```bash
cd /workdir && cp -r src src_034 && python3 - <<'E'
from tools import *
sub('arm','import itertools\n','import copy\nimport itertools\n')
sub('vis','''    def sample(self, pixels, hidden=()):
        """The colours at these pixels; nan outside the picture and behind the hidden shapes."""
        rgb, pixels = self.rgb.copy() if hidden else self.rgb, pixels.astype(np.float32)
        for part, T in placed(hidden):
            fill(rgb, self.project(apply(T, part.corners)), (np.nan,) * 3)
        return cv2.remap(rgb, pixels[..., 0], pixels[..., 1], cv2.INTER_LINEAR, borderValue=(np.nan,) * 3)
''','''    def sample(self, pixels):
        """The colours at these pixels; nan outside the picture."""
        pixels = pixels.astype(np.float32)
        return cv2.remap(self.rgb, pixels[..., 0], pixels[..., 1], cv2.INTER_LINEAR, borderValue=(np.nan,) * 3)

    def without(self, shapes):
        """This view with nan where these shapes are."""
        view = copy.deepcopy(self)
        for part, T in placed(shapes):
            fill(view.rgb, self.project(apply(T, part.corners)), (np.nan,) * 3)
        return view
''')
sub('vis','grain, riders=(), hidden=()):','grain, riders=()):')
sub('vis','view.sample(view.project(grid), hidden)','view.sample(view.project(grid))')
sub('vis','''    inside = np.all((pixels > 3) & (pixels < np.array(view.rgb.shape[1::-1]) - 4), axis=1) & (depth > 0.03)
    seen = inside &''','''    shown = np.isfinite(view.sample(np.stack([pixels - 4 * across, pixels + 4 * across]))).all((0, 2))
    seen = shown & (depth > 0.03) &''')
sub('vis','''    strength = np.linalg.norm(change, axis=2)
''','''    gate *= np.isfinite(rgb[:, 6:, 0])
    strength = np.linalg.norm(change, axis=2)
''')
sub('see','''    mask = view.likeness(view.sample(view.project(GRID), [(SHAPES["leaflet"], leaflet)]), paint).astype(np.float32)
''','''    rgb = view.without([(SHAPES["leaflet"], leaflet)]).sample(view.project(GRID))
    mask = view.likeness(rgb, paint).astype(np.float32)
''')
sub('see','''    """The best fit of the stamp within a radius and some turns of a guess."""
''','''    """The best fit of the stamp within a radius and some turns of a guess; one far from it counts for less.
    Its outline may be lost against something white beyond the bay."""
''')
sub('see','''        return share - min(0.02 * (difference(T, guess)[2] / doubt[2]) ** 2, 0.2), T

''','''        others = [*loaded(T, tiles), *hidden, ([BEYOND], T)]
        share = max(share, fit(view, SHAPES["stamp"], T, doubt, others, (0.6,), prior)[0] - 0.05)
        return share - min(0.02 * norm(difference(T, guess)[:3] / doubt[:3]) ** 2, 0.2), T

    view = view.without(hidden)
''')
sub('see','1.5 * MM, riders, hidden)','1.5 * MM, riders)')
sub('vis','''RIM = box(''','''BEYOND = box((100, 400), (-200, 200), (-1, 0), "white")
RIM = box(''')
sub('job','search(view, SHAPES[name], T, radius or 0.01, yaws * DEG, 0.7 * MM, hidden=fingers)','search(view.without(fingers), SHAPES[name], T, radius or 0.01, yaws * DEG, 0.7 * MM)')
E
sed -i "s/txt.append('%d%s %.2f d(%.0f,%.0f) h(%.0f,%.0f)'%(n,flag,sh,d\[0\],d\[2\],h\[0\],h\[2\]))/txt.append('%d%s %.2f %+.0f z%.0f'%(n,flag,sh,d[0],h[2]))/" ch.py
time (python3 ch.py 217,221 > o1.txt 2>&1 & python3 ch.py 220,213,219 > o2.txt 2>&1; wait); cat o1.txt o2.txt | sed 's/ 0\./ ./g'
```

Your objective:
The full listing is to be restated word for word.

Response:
```bash
cd /workdir && cp -r src src_034 && python3 - <<'E'
from tools import *
sub('arm','import itertools\n','import copy\nimport itertools\n')
sub('vis','''    def sample(self, pixels, hidden=()):
        """The colours at these pixels; nan outside the picture and behind the hidden shapes."""
        rgb, pixels = self.rgb.copy() if hidden else self.rgb, pixels.astype(np.float32)
        for part, T in placed(hidden):
            fill(rgb, self.project(apply(T, part.corners)), (np.nan,) * 3)
        return cv2.remap(rgb, pixels[..., 0], pixels[..., 1], cv2.INTER_LINEAR, borderValue=(np.nan,) * 3)
''','''    def sample(self, pixels):
        """The colours at these pixels; nan outside the picture."""
        pixels = pixels.astype(np.float32)
        return cv2.remap(self.rgb, pixels[..., 0], pixels[..., 1], cv2.INTER_LINEAR, borderValue=(np.nan,) * 3)

    def without(self, shapes):
        """This view with nan where these shapes are."""
        view = copy.deepcopy(self)
        for part, T in placed(shapes):
            fill(view.rgb, self.project(apply(T, part.corners)), (np.nan,) * 3)
        return view
''')
sub('vis','grain, riders=(), hidden=()):','grain, riders=()):')
sub('vis','view.sample(view.project(grid), hidden)','view.sample(view.project(grid))')
sub('vis','''    inside = np.all((pixels > 3) & (pixels < np.array(view.rgb.shape[1::-1]) - 4), axis=1) & (depth > 0.03)
    seen = inside &''','''    shown = np.isfinite(view.sample(np.stack([pixels - 4 * across, pixels + 4 * across]))).all((0, 2))
    seen = shown & (depth > 0.03) &''')
sub('vis','''    strength = np.linalg.norm(change, axis=2)
''','''    gate *= np.isfinite(rgb[:, 6:, 0])
    strength = np.linalg.norm(change, axis=2)
''')
sub('see','''    mask = view.likeness(view.sample(view.project(GRID), [(SHAPES["leaflet"], leaflet)]), paint).astype(np.float32)
''','''    rgb = view.without([(SHAPES["leaflet"], leaflet)]).sample(view.project(GRID))
    mask = view.likeness(rgb, paint).astype(np.float32)
''')
sub('see','''    """The best fit of the stamp within a radius and some turns of a guess."""
''','''    """The best fit of the stamp within a radius and some turns of a guess; one far from it counts for less.
    Its outline may be lost against something white beyond the bay."""
''')
sub('see','''        return share - min(0.02 * (difference(T, guess)[2] / doubt[2]) ** 2, 0.2), T

''','''        others = [*loaded(T, tiles), *hidden, ([BEYOND], T)]
        share = max(share, fit(view, SHAPES["stamp"], T, doubt, others, (0.6,), prior)[0] - 0.05)
        return share - min(0.02 * norm(difference(T, guess)[:3] / doubt[:3]) ** 2, 0.2), T

    view = view.without(hidden)
''')
sub('see','1.5 * MM, riders, hidden)','1.5 * MM, riders)')
sub('vis','''RIM = box(''','''BEYOND = box((100, 400), (-200, 200), (-1, 0), "white")
RIM = box(''')
sub('job','search(view, SHAPES[name], T, radius or 0.01, yaws * DEG, 0.7 * MM, hidden=fingers)','search(view.without(fingers), SHAPES[name], T, radius or 0.01, yaws * DEG, 0.7 * MM)')
E
sed -i "s/txt.append('%d%s %.2f d(%.0f,%.0f) h(%.0f,%.0f)'%(n,flag,sh,d\[0\],d\[2\],h\[0\],h\[2\]))/txt.append('%d%s %.2f %+.0f z%.0f'%(n,flag,sh,d[0],h[2]))/" ch.py
time (python3 ch.py 217,221 > o1.txt 2>&1 & python3 ch.py 220,213,219 > o2.txt 2>&1; wait); cat o1.txt o2.txt | sed 's/ 0\./ ./g'
```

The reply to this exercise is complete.